The demolition team returned on Tuesday to finish the job, this time with a wrecking ball attached to a crane. The Richards Group was facing a race against time. But the tower was still proving lopsidedly persistent.
“Then we played the waiting game — everyone on pins and needles, wondering, with each hit of the wrecking ball, if the whole thing would finally tumble over,” Eger said. “Then came quitting time for the demolition crew, and we knew it was on.”
As of Friday morning, Dallas’ wonky miracle is still standing, but its days are numbered — as is the opportunity to pose for one of those perspective-trick photographs where you’re pretending to hold it up.
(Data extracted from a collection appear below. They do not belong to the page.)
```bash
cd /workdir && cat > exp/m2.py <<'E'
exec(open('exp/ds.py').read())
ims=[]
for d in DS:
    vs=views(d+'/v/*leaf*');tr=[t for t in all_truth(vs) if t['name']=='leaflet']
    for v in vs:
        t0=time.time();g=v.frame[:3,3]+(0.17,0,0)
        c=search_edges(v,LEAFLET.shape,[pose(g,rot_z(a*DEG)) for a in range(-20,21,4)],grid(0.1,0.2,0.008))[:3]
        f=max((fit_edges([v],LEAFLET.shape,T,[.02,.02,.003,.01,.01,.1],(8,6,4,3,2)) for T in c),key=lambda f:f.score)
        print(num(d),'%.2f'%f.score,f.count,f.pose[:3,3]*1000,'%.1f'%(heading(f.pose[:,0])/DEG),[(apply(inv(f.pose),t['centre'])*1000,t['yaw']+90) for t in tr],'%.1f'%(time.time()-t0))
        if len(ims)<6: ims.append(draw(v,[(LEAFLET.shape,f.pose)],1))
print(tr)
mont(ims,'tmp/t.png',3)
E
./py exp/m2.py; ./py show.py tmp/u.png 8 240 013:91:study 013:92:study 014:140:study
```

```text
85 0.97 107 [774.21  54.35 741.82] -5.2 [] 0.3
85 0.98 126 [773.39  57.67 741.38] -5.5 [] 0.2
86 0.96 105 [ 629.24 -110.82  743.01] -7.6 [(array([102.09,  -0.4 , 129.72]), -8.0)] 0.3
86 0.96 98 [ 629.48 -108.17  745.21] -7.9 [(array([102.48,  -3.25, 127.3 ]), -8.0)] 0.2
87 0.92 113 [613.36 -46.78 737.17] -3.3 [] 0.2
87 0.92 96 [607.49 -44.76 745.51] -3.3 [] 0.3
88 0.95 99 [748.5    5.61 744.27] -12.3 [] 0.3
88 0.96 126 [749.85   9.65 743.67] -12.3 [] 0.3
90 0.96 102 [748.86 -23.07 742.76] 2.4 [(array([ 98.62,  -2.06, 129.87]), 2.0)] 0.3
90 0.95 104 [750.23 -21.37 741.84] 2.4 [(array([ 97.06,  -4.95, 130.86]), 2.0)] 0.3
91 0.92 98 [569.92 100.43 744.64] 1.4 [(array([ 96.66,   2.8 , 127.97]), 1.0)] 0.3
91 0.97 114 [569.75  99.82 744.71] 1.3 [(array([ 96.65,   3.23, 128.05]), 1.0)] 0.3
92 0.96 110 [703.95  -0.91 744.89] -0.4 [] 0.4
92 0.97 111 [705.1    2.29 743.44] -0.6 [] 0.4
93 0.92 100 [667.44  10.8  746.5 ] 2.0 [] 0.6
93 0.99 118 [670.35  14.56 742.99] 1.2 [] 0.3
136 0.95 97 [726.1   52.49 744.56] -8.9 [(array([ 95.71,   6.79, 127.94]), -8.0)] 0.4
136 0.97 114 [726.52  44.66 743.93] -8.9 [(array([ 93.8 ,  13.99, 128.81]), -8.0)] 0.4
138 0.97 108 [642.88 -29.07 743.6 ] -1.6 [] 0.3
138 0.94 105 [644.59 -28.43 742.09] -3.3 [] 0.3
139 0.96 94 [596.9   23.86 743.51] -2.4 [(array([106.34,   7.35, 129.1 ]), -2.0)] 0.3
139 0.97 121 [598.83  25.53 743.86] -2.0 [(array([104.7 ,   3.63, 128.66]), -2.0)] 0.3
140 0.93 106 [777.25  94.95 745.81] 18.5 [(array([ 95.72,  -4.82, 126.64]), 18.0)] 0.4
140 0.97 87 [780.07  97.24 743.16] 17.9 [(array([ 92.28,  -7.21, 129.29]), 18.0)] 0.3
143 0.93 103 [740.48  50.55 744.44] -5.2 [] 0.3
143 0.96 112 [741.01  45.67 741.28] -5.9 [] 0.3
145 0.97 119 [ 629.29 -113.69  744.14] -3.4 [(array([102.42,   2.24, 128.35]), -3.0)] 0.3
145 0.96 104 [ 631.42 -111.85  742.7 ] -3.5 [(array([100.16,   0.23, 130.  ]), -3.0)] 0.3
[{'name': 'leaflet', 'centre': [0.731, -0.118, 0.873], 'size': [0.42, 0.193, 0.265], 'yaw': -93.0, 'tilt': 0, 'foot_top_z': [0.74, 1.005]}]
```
In the meantime, more than 1,600 people have signed an online petition calling for the Leaning Tower of Dallas to be declared a UNESCO World Heritage site so it can be preserved for future generations.
“Over the past few days, The Leaning Tower of Dallas has become the city’s largest cultural icon,” declares the petition’s organizers. “After making national headlines, we are finally famous for something other than the JFK Assassination … That’s why we need to work together now to save this landmark from destruction.
“If anything, do it for the memes,” they pled.